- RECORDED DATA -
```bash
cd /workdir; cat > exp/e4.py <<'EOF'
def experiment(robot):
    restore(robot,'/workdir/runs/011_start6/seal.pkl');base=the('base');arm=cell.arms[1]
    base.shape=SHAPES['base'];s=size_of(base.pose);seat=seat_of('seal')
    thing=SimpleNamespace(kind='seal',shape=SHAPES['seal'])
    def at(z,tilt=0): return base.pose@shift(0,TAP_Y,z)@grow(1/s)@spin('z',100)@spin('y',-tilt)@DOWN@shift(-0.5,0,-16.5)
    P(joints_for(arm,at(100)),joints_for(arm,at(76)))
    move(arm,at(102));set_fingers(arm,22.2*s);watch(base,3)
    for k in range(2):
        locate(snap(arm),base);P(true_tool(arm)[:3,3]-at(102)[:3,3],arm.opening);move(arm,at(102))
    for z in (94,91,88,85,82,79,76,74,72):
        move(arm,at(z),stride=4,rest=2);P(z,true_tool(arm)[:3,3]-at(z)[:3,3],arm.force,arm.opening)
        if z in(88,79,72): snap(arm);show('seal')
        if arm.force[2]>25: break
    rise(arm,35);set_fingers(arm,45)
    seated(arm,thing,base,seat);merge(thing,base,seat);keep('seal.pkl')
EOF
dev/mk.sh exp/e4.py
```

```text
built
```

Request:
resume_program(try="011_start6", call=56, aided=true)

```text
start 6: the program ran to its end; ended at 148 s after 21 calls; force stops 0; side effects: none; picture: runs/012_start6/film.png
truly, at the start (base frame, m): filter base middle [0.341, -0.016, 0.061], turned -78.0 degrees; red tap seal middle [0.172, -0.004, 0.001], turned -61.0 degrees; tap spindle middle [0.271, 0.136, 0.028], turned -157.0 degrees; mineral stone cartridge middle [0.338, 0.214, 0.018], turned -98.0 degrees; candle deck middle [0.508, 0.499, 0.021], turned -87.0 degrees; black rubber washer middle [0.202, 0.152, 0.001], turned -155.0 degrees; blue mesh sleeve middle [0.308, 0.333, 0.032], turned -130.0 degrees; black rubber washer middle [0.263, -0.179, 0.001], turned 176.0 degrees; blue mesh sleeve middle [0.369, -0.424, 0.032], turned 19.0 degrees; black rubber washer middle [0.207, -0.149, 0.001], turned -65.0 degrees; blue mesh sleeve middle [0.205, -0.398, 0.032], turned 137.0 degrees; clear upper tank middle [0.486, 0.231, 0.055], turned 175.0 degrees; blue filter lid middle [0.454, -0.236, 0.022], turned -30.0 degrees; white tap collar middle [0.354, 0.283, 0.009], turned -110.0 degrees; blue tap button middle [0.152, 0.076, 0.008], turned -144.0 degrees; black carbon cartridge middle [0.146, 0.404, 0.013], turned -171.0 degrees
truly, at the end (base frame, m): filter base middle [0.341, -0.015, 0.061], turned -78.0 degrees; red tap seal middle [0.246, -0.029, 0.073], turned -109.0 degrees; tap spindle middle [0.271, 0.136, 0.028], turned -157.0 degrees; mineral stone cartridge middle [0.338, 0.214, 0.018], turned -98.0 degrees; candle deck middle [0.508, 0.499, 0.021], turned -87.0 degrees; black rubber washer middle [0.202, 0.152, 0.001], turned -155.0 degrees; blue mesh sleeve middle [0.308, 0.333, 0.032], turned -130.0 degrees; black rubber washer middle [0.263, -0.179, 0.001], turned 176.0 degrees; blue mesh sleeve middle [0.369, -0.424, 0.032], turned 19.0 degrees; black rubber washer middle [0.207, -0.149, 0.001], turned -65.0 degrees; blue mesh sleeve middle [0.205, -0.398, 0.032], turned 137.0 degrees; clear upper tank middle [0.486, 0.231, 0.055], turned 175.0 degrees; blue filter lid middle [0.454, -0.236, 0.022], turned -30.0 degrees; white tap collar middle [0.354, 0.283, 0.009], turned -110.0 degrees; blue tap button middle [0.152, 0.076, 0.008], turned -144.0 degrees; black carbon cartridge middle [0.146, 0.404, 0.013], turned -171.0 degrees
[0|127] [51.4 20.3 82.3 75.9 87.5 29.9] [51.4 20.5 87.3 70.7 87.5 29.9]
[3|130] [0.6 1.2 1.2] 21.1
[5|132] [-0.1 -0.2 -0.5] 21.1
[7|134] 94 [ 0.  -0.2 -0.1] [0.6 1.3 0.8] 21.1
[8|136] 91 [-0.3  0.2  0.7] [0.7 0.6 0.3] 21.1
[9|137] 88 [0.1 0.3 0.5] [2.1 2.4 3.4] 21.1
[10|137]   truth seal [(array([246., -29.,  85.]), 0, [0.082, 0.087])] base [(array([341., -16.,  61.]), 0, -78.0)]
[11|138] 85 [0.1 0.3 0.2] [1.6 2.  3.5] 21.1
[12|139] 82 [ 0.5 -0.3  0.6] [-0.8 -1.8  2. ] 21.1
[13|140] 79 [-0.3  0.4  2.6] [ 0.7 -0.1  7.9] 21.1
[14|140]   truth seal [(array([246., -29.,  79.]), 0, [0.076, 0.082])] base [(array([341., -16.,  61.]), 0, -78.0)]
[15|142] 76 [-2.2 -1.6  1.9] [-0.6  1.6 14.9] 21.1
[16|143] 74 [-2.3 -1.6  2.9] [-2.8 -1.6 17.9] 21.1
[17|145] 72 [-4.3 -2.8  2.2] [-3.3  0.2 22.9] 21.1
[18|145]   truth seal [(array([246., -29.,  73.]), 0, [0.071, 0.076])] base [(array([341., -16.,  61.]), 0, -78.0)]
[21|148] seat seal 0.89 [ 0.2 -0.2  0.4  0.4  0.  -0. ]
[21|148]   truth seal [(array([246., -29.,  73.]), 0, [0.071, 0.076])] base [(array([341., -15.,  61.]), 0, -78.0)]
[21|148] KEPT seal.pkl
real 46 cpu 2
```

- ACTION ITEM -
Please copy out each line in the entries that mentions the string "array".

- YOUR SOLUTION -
[10|137]   truth seal [(array([246., -29.,  85.]), 0, [0.082, 0.087])] base [(array([341., -16.,  61.]), 0, -78.0)]
[14|140]   truth seal [(array([246., -29.,  79.]), 0, [0.076, 0.082])] base [(array([341., -16.,  61.]), 0, -78.0)]
[18|145]   truth seal [(array([246., -29.,  73.]), 0, [0.071, 0.076])] base [(array([341., -16.,  61.]), 0, -78.0)]
[21|148]   truth seal [(array([246., -29.,  73.]), 0, [0.071, 0.076])] base [(array([341., -15.,  61.]), 0, -78.0)]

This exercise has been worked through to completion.